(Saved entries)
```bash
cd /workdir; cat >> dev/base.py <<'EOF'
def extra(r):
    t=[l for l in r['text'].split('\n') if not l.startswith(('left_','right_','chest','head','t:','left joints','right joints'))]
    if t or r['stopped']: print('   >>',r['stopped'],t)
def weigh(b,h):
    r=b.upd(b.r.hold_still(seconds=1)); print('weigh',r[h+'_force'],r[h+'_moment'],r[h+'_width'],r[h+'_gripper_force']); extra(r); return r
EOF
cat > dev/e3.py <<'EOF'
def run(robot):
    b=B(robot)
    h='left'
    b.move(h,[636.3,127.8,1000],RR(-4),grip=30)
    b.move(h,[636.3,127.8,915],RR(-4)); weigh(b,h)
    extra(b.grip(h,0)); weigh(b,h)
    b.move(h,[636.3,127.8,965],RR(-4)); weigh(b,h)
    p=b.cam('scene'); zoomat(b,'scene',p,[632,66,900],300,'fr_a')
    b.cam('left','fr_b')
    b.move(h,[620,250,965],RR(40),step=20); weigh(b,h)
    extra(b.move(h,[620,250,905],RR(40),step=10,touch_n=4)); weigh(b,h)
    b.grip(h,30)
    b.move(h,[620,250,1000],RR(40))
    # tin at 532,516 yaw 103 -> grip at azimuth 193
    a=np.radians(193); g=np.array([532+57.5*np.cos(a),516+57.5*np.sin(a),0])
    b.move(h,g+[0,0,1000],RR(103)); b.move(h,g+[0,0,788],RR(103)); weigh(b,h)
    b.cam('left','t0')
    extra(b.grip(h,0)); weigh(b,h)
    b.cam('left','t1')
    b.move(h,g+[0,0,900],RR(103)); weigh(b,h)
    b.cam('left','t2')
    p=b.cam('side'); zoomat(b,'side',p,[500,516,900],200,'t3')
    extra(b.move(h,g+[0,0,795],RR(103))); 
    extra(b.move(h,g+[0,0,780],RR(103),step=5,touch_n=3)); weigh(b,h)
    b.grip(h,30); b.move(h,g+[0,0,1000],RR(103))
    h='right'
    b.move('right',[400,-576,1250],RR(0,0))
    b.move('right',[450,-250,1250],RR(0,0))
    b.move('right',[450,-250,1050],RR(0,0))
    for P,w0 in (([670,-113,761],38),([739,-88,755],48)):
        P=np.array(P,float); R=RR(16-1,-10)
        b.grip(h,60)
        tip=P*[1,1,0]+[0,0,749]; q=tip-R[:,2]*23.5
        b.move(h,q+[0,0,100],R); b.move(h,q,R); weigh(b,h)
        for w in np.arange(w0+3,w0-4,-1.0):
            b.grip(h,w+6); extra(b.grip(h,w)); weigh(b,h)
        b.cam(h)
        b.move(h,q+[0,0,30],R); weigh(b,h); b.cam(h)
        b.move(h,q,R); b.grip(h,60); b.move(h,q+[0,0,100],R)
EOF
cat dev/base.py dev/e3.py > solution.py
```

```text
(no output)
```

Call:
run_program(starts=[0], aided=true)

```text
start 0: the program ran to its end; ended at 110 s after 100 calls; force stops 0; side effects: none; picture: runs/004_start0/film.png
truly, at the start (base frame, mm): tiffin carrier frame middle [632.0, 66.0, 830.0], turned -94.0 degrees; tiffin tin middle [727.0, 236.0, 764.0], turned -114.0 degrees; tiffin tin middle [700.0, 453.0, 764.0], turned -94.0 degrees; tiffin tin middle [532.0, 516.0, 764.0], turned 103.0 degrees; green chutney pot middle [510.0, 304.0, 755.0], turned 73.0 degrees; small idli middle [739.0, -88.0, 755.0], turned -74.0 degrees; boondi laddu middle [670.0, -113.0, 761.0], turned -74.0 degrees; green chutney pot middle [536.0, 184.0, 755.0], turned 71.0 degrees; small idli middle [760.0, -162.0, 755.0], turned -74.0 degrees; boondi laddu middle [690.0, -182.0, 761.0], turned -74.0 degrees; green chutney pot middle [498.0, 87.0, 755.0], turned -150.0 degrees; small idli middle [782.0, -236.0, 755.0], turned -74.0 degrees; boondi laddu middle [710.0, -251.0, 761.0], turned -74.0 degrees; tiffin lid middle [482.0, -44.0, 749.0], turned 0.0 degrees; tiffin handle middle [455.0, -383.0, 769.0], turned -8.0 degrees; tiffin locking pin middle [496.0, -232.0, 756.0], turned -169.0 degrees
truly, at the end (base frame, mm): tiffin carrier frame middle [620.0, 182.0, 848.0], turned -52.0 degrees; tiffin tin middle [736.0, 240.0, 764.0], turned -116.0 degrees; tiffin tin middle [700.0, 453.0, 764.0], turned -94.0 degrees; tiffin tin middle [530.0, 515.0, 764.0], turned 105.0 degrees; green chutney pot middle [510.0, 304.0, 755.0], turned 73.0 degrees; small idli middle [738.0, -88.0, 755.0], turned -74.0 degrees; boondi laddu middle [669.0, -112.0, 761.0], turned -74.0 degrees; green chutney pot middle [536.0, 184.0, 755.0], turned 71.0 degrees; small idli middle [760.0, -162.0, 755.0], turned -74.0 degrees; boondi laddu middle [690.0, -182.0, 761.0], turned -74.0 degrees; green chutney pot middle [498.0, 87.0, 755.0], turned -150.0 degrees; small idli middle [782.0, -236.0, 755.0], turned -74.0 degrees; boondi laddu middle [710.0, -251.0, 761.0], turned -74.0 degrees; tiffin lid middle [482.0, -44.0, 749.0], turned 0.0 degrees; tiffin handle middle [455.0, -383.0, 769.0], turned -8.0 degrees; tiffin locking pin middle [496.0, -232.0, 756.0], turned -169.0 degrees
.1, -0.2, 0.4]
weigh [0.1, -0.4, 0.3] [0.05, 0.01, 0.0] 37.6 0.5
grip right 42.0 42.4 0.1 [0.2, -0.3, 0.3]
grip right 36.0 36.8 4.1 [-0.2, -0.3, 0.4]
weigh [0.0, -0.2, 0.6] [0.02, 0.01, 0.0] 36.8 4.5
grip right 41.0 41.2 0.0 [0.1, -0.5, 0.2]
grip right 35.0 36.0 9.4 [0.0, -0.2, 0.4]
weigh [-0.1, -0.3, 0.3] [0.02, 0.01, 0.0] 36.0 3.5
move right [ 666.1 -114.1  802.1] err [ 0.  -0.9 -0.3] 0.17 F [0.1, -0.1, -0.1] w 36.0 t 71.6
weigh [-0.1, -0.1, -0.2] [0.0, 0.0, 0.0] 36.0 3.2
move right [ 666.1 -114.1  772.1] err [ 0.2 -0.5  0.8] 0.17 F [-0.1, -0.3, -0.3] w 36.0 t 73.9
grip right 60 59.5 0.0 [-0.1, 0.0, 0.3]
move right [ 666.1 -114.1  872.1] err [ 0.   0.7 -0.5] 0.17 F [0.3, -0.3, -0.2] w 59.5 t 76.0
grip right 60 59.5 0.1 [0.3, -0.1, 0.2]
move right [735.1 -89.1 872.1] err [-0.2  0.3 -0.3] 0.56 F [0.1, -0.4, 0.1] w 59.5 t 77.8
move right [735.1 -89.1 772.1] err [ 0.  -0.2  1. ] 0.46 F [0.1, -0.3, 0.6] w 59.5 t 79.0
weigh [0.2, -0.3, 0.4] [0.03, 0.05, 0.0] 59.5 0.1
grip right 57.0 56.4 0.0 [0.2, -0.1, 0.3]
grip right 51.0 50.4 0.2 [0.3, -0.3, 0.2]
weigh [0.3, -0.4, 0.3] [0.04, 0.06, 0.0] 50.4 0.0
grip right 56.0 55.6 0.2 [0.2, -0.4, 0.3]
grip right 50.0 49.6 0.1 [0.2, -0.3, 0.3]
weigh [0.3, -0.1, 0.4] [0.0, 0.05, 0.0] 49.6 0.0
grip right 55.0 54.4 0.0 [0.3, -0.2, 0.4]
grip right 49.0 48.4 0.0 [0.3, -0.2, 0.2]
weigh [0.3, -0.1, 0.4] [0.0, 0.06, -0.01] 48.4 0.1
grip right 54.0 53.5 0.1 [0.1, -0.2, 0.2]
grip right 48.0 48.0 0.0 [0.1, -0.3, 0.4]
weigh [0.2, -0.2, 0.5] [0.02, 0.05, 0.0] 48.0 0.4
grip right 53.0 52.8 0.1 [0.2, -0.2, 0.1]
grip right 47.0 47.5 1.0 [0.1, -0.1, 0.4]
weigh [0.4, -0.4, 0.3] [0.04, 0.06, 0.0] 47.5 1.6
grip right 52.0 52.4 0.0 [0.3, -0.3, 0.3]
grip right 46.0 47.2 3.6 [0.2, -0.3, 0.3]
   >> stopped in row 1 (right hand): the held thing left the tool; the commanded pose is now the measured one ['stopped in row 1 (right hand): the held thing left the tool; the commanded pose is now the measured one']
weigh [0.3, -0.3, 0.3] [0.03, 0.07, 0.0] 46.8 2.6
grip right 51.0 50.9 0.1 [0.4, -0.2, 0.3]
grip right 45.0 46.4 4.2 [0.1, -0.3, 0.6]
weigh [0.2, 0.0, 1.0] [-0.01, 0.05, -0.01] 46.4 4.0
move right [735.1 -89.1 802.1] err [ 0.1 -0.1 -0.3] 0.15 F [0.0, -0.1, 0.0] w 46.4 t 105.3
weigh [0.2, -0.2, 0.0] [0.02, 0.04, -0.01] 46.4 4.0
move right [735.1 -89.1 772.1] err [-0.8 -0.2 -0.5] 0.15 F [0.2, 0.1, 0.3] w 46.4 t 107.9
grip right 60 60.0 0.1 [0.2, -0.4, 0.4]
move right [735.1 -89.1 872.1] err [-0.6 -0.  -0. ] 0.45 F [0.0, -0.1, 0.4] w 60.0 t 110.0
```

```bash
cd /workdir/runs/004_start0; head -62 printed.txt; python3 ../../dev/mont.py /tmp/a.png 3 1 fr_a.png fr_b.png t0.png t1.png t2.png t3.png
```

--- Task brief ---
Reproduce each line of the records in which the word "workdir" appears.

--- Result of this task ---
cd /workdir; cat >> dev/base.py <<'EOF'
cd /workdir/runs/004_start0; head -62 printed.txt; python3 ../../dev/mont.py /tmp/a.png 3 1 fr_a.png fr_b.png t0.png t1.png t2.png t3.png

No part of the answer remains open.